Date Published: March 7, 2019
Publisher: Public Library of Science
Author(s): J. Daniel Kelly, Lee Worden, S. Rae Wannier, Nicole A. Hoff, Patrick Mukadi, Cyrus Sinai, Sarah Ackley, Xianyun Chen, Daozhou Gao, Bernice Selo, Mathais Mossoko, Emile Okitolonda-Wemakoy, Eugene T. Richardson, George W. Rutherford, Thomas M. Lietman, Jean Jacques Muyembe-Tamfum, Anne W. Rimoin, Travis C. Porco, John Schieffelin.
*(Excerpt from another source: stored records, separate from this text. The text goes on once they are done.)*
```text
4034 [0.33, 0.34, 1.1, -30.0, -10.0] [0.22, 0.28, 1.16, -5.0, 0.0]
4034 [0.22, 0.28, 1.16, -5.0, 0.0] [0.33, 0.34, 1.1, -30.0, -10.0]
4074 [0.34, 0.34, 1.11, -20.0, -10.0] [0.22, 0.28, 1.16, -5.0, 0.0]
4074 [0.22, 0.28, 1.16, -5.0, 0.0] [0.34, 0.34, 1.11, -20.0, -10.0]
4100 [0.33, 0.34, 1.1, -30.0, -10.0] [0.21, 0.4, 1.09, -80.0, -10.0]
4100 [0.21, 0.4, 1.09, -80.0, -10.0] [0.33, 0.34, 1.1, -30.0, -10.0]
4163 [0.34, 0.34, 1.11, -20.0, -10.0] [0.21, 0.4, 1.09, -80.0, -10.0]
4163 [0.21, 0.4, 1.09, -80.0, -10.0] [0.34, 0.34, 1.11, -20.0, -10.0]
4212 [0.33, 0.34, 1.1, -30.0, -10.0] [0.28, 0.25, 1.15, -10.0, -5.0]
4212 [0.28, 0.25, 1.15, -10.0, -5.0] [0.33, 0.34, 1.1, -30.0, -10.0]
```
As of May 27, 2018, 6 suspected, 13 probable and 35 confirmed cases of Ebola virus disease (EVD) had been reported in Équateur Province, Democratic Republic of Congo. We used reported case counts and time series from prior outbreaks to estimate the total outbreak size and duration with and without vaccine use. We modeled Ebola virus transmission using a stochastic branching process model that included reproduction numbers from past Ebola outbreaks and a particle filtering method to generate a probabilistic projection of the outbreak size and duration conditioned on its reported trajectory to date; modeled using high (62%), low (44%), and zero (0%) estimates of vaccination coverage (after deployment). Additionally, we used the time series for 18 prior Ebola outbreaks from 1976 to 2016 to parameterize the Thiel-Sen regression model predicting the outbreak size from the number of observed cases from April 4 to May 27. We used these techniques on probable and confirmed case counts with and without inclusion of suspected cases. Probabilistic projections were scored against the actual outbreak size of 54 EVD cases, using a log-likelihood score. With the stochastic model, using high, low, and zero estimates of vaccination coverage, the median outbreak sizes for probable and confirmed cases were 82 cases (95% prediction interval [PI]: 55, 156), 104 cases (95% PI: 58, 271), and 213 cases (95% PI: 64, 1450), respectively. With the Thiel-Sen regression model, the median outbreak size was estimated to be 65.0 probable and confirmed cases (95% PI: 48.8, 119.7). Among our three mathematical models, the stochastic model with suspected cases and high vaccine coverage predicted total outbreak sizes closest to the true outcome. Relatively simple mathematical models updated in real time may inform outbreak response teams with projections of total outbreak size and duration.
On May 8, 2018, the World Health Organization (WHO) announced the occurrence of an outbreak of Ebola virus disease (EVD) in the Democratic Republic of Congo (DRC). From April 4 through May 7, 21 suspected EVD cases were reported in Iboko and Bikoro, Équateur Province. On May 7, blood samples from five hospitalized patients had been sent to Kinshasa for Ebola-PCR testing, and two were confirmed PCR-positive. On May 21, vaccination of healthcare workers started. By May 27, the ring vaccination campaign was being rolled out as 906 contacts and contacts of contacts were being actively monitored. Six suspected, 13 probable and 35 confirmed EVD cases had been reported, and 25 (52%) of 48 probable and confirmed EVD cases had died.
As of May 27, 2018, there were 6 suspected, 13 probable and 35 confirmed EVD cases. Bikoko had ten confirmed cases, 11 probable cases, and one suspected case. Iboko had 21 confirmed cases, two probable cases, and one suspected case. Mbandaka had four confirmed cases and one suspected case (Fig 1).
When we were conducting our projections in late May, this outbreak still had the potential to become the largest outbreak in DRC since 2007. Vaccine use, regardless of coverage levels, was projected to prevent more than half of the total outbreak size. Vaccines, however, were only part of concurrent prevention, control, and care strategies.[8,49–51] We also found that the stochastic model with vaccine use projected that rare, large outbreaks (tail of the distribution of the model without vaccinations) were prevented, suggesting that repeat epidemics such as the 2013–2016 West African outbreak may have been highly unlikely once vaccines were rolled out.